C’est réellement dans cette optique que Serge Denoncourt aborde le récit. Il accorde une place énorme et rafraîchissante à la relève. Choisie avec minutie, la brochette d’acteurs campant les protagonistes adolescents proposent tous un registre hautement crédible, à commencer, bien sûr, par les têtes d’affiche. Partageant une complicité extraordinaire, les deux splendides amants forment un couple attachant et bouleversant. Pour son baptême en théâtre, Marianne Fortier relève le défi avec brio, campant une jeune première articulée avec juste ce qu’il faut de naïveté et d’entêtement. De son côté, Philippe Thibault-Denis cerne parfaitement le romantisme démesuré et la fureur des sentiments contradictoires qu’expérimente son Roméo. Faisant preuve d’une agilité et d’une souplesse remarquables, il excelle dans les moments drôles et ceux plus sérieux, comme le témoigne la fameuse scène du balcon, la meilleure de tout le spectacle. Privilégiant des structures murales qui montent et se changent en fournitures (lit, tombeau, etc.), des colonnes imposantes et un éclairage recréant l’impression de la lueur du jour, la scénographie ingénieuse, spacieuse et foncièrement contemporaine signée Guillaume Lord sert à merveille le langage soigné du texte. Second tour de force de la pièce, la scène du bal, dans laquelle les personnages secondaires cessent de bouger pour démontrer que le temps s’arrête quand les regards de Roméo et Juliette se croisent, jouit de mythiques costumes qu’a concoctés François Barbeau pour des productions précédentes. Cette touchante et sobre attention au créateur décédé qui devait concevoir les costumes est tout à l’honneur des artisans. Quoique jolie, la musique de Philip Pinsky surcharge inutilement les instants dramatiques et les scènes silencieuses qui auraient eu plus d’impact sans elle. Les interprètes n’ont pas besoin de ce crémage pour livrer sans fausse note les émotions recherchées. Qui plus est, la trame sonore insuffle à la pièce un aspect cinématographique un tantinet cliché.
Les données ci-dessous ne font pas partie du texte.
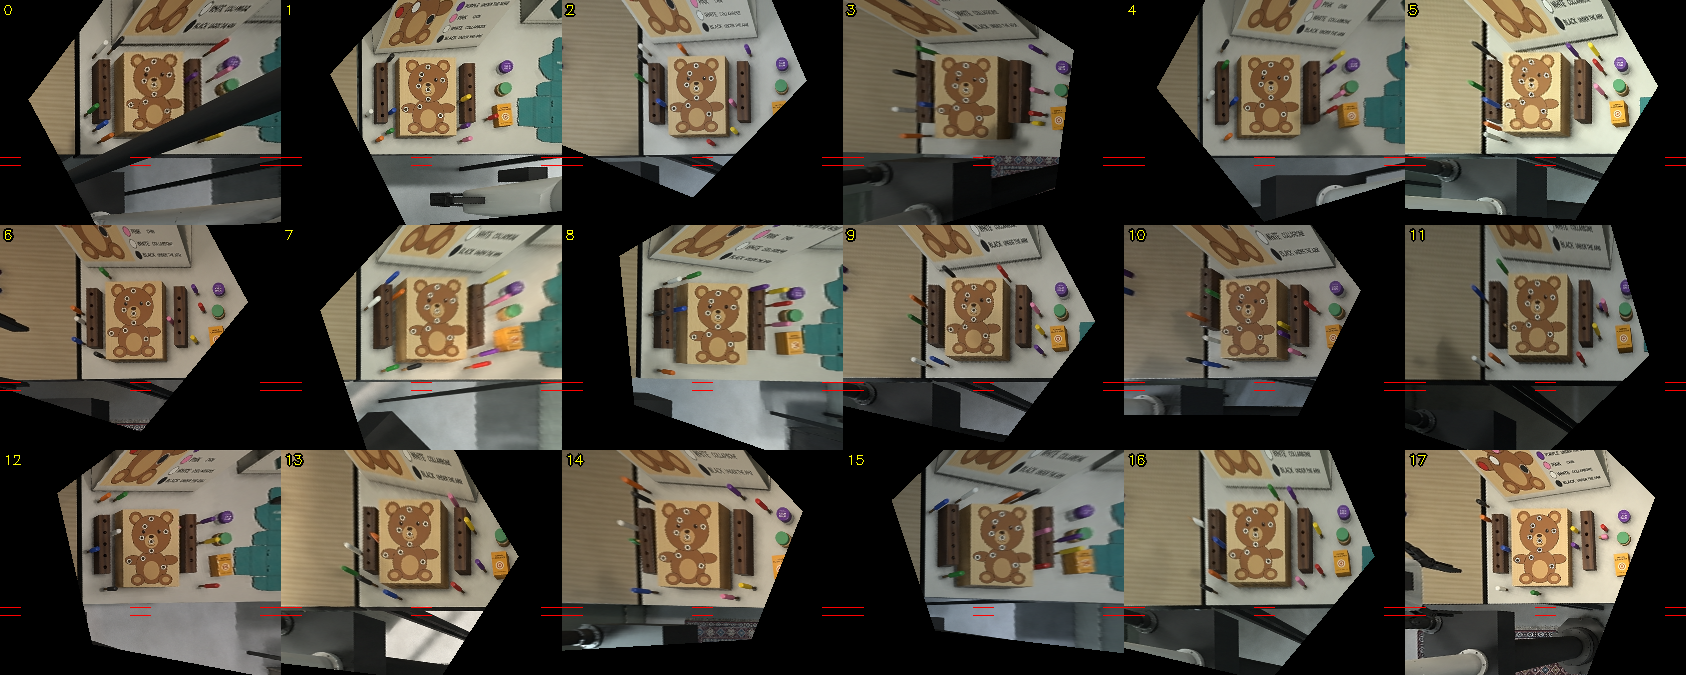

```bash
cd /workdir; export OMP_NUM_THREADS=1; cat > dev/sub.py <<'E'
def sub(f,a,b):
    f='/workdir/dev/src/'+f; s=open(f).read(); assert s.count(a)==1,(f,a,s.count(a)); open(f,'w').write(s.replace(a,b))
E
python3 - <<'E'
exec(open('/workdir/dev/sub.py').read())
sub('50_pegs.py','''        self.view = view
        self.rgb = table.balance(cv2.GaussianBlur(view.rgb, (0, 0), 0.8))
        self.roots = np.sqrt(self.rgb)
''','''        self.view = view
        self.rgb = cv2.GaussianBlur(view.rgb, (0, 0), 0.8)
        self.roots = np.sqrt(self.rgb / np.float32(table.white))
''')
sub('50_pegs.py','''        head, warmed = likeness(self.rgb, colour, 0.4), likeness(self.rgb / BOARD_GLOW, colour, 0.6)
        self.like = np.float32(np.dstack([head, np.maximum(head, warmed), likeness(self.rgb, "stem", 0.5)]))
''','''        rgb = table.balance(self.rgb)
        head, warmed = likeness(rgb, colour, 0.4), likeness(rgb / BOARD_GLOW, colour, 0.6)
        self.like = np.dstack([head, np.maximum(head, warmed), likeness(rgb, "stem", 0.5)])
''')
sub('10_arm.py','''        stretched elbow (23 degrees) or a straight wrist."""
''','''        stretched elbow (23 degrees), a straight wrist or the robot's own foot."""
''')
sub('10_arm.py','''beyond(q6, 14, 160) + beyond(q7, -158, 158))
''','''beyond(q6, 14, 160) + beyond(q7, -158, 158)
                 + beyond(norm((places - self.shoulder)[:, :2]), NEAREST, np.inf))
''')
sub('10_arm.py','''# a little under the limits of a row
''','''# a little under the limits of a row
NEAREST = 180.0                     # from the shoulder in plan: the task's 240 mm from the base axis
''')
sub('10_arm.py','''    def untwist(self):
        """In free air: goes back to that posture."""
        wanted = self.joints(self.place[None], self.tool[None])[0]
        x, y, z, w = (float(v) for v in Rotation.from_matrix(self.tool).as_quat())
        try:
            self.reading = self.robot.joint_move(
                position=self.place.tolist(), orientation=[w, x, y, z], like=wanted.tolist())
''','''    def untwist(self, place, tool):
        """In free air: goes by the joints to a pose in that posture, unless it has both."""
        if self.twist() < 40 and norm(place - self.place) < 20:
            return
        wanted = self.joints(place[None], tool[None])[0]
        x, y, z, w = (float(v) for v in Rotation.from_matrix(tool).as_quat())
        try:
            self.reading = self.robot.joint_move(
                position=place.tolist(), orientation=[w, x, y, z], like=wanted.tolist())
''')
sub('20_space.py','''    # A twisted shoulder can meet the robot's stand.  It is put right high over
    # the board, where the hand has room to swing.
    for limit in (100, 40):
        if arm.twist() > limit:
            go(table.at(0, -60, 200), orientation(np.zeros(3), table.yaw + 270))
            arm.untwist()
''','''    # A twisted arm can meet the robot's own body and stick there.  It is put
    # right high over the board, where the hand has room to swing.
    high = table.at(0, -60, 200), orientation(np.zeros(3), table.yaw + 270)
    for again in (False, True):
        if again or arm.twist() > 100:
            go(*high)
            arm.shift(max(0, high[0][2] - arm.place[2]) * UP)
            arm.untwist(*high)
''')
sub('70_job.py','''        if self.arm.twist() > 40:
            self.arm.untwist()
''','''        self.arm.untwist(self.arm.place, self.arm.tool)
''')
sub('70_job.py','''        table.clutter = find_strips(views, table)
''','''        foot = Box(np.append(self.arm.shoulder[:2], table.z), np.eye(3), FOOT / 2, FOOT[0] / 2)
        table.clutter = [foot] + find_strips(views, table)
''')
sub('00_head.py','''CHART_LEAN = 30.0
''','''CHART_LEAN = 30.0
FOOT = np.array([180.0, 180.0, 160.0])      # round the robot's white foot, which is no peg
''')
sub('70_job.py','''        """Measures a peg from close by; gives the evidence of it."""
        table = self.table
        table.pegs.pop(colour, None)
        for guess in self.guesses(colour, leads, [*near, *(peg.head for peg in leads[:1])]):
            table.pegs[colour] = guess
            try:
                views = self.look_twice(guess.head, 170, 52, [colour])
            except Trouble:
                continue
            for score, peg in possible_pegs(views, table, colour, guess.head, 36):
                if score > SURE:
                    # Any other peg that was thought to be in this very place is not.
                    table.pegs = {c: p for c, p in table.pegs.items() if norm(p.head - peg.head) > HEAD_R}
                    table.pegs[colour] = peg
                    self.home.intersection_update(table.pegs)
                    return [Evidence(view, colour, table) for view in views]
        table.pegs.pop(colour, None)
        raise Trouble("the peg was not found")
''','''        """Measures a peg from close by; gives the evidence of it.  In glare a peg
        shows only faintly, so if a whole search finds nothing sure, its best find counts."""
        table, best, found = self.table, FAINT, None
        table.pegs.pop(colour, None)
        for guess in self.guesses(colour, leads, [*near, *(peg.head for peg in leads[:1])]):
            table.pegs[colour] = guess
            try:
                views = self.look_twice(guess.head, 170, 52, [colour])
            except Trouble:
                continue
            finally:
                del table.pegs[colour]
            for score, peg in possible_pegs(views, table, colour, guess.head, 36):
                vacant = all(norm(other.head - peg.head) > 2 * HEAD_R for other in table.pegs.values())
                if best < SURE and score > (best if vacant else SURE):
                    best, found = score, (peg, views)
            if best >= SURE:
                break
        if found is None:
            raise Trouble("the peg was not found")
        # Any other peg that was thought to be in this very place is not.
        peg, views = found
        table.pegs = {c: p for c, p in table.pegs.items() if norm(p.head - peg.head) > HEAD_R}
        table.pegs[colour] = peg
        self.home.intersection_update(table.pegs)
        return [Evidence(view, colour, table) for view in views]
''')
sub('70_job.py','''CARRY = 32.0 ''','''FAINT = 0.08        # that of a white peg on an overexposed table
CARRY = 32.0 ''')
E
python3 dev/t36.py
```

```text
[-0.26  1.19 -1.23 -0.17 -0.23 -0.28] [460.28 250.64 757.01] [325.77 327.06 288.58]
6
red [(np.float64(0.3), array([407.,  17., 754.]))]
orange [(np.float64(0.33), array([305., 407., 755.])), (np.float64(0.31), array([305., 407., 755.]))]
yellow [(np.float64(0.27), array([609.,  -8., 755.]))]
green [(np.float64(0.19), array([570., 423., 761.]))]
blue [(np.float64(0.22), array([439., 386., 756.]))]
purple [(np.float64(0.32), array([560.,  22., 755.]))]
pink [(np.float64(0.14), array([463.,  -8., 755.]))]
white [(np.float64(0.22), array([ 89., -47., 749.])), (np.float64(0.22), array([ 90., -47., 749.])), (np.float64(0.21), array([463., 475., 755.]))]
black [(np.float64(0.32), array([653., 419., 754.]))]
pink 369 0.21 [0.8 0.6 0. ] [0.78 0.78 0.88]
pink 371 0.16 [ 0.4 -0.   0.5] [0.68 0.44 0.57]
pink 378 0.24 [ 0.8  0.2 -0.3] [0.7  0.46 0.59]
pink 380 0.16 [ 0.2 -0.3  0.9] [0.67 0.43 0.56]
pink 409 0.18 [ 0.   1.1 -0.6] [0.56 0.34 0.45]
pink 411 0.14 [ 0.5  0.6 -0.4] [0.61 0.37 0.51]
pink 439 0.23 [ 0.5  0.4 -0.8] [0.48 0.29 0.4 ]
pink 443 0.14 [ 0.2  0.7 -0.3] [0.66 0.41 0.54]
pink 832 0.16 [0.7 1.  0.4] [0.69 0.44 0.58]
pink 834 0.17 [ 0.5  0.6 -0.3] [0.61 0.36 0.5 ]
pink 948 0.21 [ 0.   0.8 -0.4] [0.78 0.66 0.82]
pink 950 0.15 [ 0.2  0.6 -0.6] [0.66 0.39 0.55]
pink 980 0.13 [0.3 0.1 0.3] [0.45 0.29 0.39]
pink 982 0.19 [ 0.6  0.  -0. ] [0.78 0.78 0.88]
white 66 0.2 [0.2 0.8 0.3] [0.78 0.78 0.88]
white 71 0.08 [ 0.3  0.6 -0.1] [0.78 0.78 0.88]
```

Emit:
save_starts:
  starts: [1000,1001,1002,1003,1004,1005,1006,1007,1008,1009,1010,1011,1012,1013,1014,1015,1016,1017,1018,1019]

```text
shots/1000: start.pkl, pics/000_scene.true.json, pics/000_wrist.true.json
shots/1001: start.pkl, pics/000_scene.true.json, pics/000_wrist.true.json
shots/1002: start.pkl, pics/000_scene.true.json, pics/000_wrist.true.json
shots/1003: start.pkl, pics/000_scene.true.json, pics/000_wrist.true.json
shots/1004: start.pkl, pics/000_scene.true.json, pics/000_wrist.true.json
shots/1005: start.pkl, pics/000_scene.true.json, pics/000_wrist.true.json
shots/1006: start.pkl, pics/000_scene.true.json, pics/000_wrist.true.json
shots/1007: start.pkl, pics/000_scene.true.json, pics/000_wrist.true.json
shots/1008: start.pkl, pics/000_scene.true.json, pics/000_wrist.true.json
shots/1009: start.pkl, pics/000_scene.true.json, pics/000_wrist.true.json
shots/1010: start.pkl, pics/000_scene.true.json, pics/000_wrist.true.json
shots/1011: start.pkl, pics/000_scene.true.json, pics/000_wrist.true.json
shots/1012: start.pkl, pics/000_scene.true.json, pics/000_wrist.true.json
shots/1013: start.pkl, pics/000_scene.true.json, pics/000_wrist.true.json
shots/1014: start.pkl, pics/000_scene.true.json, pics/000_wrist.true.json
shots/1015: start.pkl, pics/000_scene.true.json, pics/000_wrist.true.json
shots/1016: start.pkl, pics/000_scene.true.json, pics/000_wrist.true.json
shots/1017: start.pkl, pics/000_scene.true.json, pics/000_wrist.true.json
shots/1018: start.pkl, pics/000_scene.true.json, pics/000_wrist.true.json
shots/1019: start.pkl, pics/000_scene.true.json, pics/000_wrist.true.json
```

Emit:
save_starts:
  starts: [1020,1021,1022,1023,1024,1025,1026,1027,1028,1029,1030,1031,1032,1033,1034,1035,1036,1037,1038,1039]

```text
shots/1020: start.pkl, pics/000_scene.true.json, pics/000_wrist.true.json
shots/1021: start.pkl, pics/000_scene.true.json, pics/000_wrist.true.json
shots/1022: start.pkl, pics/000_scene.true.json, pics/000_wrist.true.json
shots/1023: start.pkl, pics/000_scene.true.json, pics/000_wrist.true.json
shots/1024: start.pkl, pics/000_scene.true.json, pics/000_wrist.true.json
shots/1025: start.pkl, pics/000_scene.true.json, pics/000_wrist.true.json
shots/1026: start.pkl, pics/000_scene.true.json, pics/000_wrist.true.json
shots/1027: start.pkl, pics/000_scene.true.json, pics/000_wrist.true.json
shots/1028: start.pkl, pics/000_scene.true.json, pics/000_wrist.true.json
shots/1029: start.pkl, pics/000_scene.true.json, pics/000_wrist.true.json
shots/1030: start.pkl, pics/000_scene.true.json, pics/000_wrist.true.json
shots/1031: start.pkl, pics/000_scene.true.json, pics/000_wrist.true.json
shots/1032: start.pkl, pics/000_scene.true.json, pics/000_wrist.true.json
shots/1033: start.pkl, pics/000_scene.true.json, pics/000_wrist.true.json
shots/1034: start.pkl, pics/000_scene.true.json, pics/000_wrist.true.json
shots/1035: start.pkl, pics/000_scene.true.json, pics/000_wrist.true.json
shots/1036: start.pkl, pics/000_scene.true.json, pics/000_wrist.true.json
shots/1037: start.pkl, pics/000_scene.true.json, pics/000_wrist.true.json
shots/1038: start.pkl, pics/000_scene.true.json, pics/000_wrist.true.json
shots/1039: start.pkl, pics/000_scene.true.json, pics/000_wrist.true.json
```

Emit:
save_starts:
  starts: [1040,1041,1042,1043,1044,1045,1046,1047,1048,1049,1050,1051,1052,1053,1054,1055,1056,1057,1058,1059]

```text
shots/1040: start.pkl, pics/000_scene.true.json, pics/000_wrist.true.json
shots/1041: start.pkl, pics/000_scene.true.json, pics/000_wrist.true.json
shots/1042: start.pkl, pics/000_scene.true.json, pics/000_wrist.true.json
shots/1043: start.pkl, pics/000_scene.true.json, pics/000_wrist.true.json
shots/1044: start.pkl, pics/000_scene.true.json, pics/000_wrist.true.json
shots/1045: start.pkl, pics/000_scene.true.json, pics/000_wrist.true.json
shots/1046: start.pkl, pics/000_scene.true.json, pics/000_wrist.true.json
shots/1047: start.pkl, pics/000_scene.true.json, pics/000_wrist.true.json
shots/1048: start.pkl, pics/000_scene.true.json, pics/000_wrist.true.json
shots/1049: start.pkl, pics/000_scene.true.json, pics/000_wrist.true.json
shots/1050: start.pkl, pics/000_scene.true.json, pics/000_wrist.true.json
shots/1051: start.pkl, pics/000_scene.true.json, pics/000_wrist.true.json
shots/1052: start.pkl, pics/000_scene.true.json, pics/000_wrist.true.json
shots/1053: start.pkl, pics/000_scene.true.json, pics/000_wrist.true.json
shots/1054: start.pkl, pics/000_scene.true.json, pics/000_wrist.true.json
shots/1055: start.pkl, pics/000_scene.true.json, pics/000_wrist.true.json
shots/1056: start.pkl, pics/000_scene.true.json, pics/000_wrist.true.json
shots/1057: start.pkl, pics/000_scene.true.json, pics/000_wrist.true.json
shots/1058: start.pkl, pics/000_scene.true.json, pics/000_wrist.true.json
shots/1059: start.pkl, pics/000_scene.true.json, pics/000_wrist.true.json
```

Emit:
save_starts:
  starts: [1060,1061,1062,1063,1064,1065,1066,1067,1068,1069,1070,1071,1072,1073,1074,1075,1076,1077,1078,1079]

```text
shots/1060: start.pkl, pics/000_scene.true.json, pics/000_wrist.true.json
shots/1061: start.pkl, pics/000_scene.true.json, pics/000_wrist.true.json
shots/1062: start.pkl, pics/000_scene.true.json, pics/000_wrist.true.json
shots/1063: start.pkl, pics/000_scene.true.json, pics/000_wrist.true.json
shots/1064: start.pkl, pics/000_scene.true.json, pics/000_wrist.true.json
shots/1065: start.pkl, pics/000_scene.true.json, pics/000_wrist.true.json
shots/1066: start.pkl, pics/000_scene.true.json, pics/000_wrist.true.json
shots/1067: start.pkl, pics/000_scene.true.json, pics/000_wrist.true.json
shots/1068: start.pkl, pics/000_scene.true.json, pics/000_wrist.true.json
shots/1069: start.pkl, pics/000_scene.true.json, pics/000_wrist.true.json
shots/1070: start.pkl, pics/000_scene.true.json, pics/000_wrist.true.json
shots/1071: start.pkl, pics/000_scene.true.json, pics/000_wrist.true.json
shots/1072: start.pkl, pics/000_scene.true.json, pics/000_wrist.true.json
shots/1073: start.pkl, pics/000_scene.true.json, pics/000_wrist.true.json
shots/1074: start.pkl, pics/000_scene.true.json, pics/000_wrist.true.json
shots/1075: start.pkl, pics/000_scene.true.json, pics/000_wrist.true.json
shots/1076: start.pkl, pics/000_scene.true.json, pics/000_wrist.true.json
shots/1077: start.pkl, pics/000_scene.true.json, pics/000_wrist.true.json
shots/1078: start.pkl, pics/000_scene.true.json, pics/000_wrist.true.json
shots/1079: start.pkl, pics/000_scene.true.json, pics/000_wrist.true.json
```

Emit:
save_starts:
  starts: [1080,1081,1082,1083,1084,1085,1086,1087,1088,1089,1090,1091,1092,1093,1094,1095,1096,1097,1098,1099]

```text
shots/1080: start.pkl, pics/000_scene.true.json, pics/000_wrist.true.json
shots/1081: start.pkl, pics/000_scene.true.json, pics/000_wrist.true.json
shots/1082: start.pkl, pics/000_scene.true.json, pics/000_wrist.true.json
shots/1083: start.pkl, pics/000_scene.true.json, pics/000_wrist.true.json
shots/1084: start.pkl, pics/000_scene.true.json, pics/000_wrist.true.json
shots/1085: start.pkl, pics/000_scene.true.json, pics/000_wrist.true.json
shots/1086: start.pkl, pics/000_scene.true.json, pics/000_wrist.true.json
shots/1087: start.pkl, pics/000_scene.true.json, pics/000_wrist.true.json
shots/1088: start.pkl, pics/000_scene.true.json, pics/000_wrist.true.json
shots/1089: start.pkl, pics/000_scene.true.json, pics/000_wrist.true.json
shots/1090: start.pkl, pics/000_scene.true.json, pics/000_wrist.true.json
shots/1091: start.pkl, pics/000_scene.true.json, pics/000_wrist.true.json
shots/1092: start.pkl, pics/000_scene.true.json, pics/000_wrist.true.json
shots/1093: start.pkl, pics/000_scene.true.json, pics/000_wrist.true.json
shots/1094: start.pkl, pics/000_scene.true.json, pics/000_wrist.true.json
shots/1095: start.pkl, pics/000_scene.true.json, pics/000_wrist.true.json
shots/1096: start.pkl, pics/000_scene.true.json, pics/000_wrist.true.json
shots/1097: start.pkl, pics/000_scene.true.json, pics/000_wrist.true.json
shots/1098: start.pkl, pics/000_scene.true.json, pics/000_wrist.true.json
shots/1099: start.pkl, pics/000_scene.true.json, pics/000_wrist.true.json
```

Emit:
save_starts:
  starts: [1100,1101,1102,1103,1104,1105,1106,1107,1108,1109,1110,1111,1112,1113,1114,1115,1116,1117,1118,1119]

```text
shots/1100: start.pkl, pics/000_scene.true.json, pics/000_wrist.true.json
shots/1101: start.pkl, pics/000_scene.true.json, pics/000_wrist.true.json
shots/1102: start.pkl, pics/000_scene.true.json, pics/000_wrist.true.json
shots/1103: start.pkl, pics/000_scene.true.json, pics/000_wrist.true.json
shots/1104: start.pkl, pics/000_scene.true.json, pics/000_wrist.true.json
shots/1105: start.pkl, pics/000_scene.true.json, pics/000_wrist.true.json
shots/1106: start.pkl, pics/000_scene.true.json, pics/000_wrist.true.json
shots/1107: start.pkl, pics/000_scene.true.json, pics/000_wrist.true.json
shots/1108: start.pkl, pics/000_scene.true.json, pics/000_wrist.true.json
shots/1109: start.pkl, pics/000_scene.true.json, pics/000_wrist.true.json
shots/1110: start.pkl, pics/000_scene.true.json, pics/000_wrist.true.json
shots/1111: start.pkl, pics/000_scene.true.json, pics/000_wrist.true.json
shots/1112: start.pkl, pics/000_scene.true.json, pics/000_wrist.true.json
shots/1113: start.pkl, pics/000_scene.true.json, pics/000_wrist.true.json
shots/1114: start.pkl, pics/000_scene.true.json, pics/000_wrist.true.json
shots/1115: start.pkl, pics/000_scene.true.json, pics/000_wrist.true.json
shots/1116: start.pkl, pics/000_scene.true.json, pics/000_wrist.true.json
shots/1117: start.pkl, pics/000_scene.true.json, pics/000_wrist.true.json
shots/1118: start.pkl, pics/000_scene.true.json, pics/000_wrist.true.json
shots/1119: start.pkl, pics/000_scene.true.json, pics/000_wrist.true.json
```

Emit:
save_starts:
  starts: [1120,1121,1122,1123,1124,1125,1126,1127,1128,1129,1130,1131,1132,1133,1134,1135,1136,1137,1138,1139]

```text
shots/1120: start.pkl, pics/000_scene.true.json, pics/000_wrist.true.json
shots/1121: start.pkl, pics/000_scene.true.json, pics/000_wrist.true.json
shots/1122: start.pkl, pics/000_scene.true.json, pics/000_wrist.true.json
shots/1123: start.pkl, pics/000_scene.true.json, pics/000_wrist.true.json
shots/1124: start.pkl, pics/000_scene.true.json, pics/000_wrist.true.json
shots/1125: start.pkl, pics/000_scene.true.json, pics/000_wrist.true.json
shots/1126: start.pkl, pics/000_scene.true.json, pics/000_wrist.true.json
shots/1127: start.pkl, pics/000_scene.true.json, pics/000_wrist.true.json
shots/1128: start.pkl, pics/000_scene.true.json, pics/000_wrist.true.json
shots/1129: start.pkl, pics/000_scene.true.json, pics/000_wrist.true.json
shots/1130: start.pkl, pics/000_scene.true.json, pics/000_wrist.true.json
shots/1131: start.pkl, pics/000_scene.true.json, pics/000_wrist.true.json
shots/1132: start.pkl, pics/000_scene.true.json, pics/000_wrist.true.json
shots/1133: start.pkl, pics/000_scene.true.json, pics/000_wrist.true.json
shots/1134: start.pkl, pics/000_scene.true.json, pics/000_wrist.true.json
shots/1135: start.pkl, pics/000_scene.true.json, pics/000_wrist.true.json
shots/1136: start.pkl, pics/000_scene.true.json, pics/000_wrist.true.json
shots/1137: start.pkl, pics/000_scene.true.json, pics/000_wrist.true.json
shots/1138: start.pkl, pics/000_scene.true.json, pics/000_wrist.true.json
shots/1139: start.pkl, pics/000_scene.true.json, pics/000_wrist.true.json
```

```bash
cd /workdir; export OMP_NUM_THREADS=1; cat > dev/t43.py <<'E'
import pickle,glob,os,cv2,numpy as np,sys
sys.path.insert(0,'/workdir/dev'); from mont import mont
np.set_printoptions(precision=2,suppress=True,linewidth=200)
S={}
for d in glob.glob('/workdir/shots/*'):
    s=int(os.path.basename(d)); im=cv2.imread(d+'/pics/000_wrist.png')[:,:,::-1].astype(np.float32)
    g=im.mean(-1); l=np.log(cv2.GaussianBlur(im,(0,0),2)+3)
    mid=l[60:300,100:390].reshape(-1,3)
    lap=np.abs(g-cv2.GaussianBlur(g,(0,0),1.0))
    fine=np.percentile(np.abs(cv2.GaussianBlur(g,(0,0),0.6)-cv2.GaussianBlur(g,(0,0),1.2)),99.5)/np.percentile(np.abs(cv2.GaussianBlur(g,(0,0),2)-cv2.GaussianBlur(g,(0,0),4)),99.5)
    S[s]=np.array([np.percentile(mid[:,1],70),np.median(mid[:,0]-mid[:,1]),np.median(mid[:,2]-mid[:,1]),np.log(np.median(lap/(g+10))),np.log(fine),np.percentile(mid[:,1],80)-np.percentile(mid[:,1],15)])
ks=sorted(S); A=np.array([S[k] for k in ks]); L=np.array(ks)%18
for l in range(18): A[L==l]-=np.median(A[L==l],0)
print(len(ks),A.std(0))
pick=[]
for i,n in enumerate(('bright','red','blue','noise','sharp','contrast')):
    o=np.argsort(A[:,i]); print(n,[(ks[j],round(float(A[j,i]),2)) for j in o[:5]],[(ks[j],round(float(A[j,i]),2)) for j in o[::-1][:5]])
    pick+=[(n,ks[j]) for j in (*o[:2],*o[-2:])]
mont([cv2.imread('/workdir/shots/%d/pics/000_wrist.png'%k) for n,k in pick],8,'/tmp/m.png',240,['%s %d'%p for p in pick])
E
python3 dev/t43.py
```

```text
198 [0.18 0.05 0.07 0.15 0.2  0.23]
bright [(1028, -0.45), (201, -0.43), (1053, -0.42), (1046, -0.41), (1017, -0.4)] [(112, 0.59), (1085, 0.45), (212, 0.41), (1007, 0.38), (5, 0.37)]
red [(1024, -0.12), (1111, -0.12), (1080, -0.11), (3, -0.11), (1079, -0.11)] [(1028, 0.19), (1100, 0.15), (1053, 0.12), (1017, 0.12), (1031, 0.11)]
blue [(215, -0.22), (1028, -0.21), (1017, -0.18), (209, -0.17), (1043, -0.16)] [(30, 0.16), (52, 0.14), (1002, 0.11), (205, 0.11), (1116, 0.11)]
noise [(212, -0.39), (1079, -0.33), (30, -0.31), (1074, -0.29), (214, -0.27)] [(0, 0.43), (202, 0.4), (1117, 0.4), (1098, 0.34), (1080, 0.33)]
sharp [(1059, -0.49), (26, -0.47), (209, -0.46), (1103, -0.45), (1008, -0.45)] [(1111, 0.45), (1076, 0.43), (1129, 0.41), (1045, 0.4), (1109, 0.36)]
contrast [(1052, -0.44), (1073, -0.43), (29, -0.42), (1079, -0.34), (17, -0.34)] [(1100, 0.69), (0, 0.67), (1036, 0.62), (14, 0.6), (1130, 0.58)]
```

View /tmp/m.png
L’apport de Juste pour rire oblige, le premier acte, regorgeant de blagues flirtant dangereusement avec le burlesque, contraste étrangement avec le mélodrame épique submergeant le second. Faire rire aux éclats dans une pièce aussi lourde cause bien souvent des ruptures de ton. Cette version de Roméo et Juliette n’y échappe malheureusement pas, même si Debbie Lynch-White s’en donne à cœur joie dans le rôle d’une nourrice joviale et extravagante. La connivence entre rires et larmes aurait gagné à être mieux fignolée.
Fort heureusement, les quelques anicroches de cette monture de Roméo et Juliette ne font aucunement ombrage aux performances grandioses des acteurs ainsi qu’au plaisir contagieux et réflexions qu’elles engendrent. Donc, n’hésitez pas une seconde et réservez vos places avant qu’il ne soit trop tard! La pièce est à l’affiche au Théâtre du Nouveau Monde jusqu’au 20 août.